Вор - стр. 71
Из тех же загадочных побуждений, что и выше, Фирсов врал и здесь, потому что не в характере Маши Доломановой было склоняться перед самой что ни есть смертной угрозой. Следует допустить, что этими наивными приемами, противореча себе в каждой очередной строке, бедный автор из всех сил старался обелить свою сомнительную героиню, навести трагический грим на ее бледное, всегда как бы в грозовом освещении предстающее лицо. Для фирсовских читателей осталось сокрытым, не была ли эта рыцарская защита блатной дамы следствием нечаянно вспыхнувшего, скажем условно, влечения, своевременно притоптанного и по всем признакам не завершившегося ничем. Иначе незачем было Фирсову пускаться в такие запальчивые и наивные утверждения, будто, несмотря на – пусть даже самое краткое! – Агеево супружество, Маше Доломановой удалось сохранить в неприкосновенности не только свежесть тела или ясность ума, но и гордое человеческое достоинство и всякие там душевные качества, которые, будто по незнакомству с высшими ценностями, не успел жадными руками захватать Агей.

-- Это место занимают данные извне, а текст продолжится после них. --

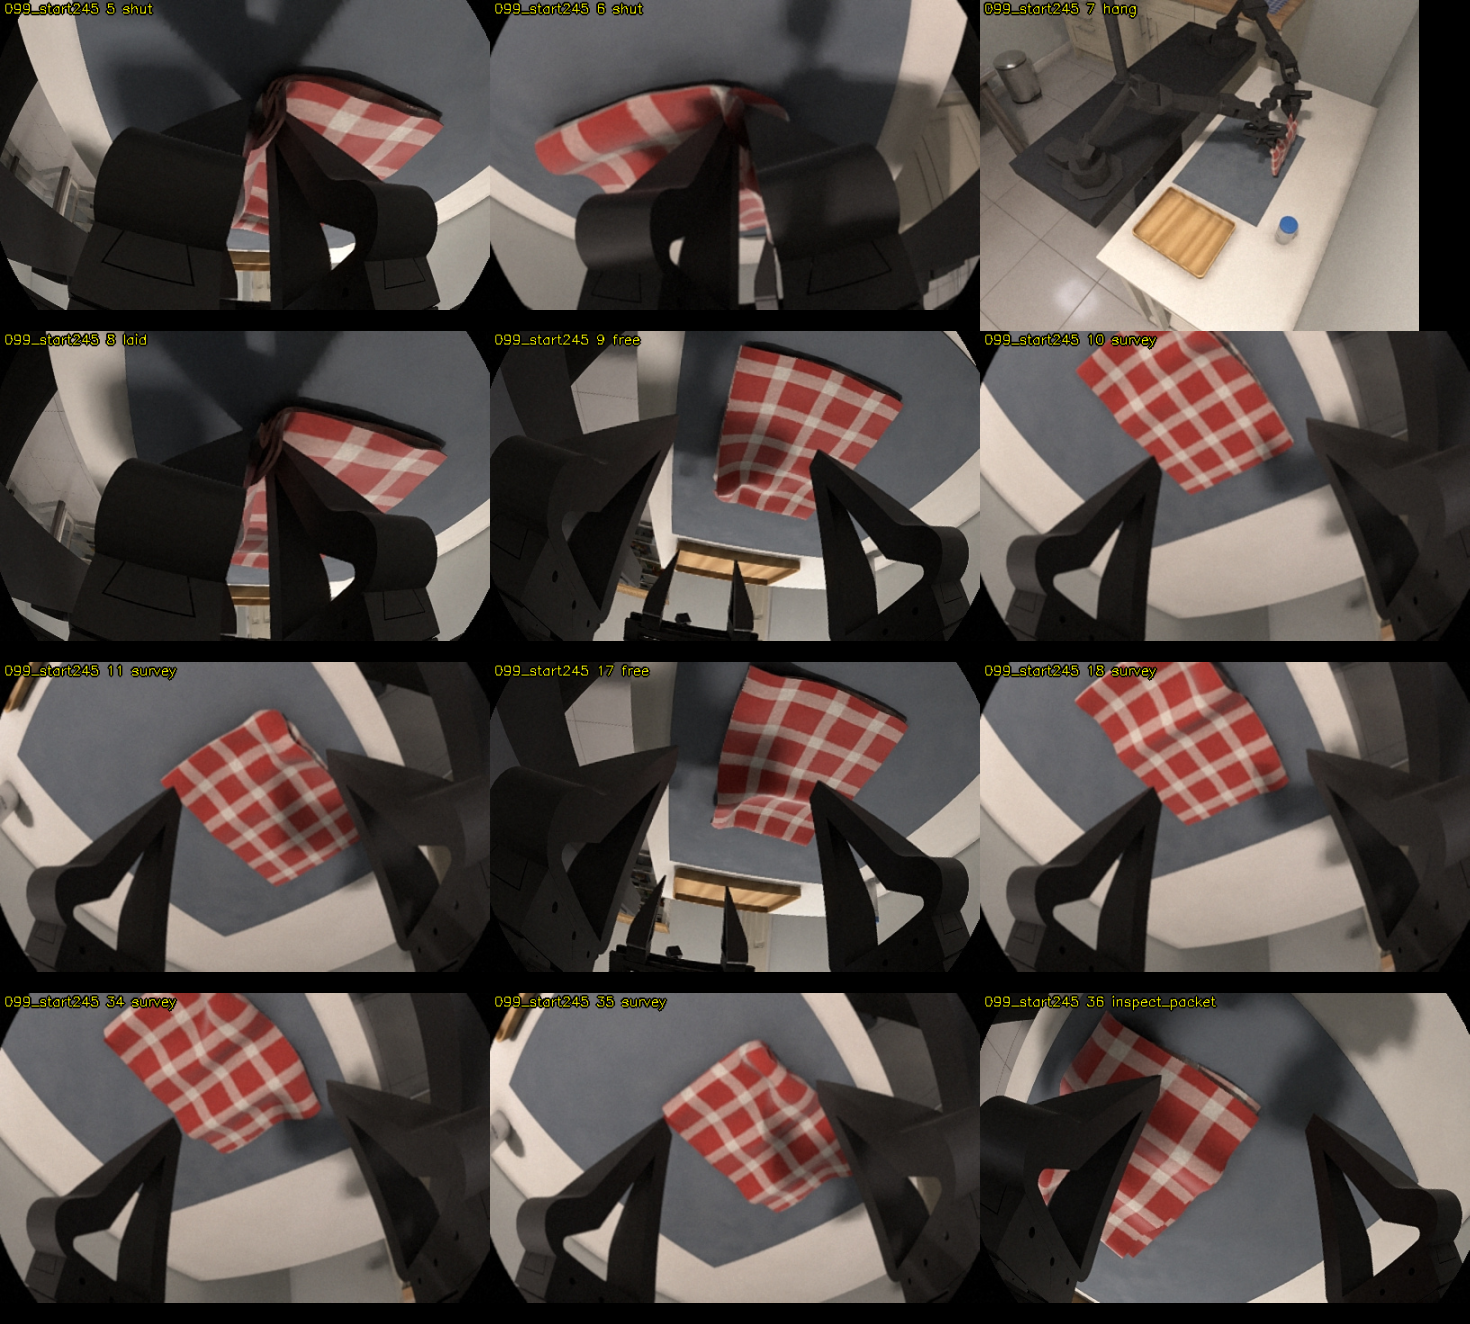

Между прочим, в целях ограждения себя как от критических наскоков, так и от служебной любознательности надзирающих лиц, Фирсов прибегал к постоянному взмучиванью сюжета, отчего при чтении повествованье как бы двоилось и происходила некая рябь в глазах. Прием этот состоял в том, что одновременно с фирсовским вторжением на дно столичной жизни в повести у него на Благушу приходил другой такой же сочинитель под его же фамилией и с той же самой целью написать повесть из уголовной жизни. Но что в особенности возмущало вышеупомянутых служебных лиц, – в повести у вымышленного фирсовского двойника, в свою очередь, действовал точно такой же сочинитель и так далее, причем все они, сколько их там поместилось, являлись однофамильцами и носили одинаковые по рисунку и покрою демисезоны. Разумеется, это бесконечно усложнило изобразительные задачи начального Фирсова, зато позволяло с зеркальной точностью воспроизводить сложнейшие и запретнейшие обстоятельства, сваливая как ответственность за опасную тему, так и свою собственную литераторскую неумелость на эту зыбкую банду возглавленных им сообщников. Так что если бы на основании какой-либо чрезмерно достоверной подробности ретивый розыскной следователь вздумал бы добраться до первоисточника, чтоб привлечь Фирсова не только в качестве свидетеля, но и как Агеева собутыльника, ему пришлось бы без отдышки гнаться вдоль зеркального лабиринта за ускользающим призраком.
Другим примером такого маскировочного приема может служить одна, довольно низменная по своему психологическому колориту сценка, сочинять которую не было Фирсову никакого резона хотя бы потому, что сам он представал там в неприглядной роли напуганного молчальника. Наблюдать эту характерную семейную вспышку сочинитель мог лишь летом, у Агея на дому, тогда как известно в точности, что знакомство последнего с Фирсовым состоялось значительно позже, зимою и у Пчхова. Агей укрывался тогда в надежной щели, под ложным именем, охранявшим его от приблизившегося вплотную возмездия… Словом, теперь-то уж несомненно, что в описываемый вечер автор повести находился у Агея за столом и, видимо, хозяин резал хлеб к предстоящей выпивке, по обязанности занимая разговором сидевшего как на иголках гостя, а заодно и Машу, которая молчала рядом, расставя пальцы с розовым, еще не обсохшим лаком на ногтях. Содержание этой откровеннейшей беседы лучше всего рисует всю обстановку, в которой происходило вызревание Маньки Вьюги из прежней Маши Доломановой.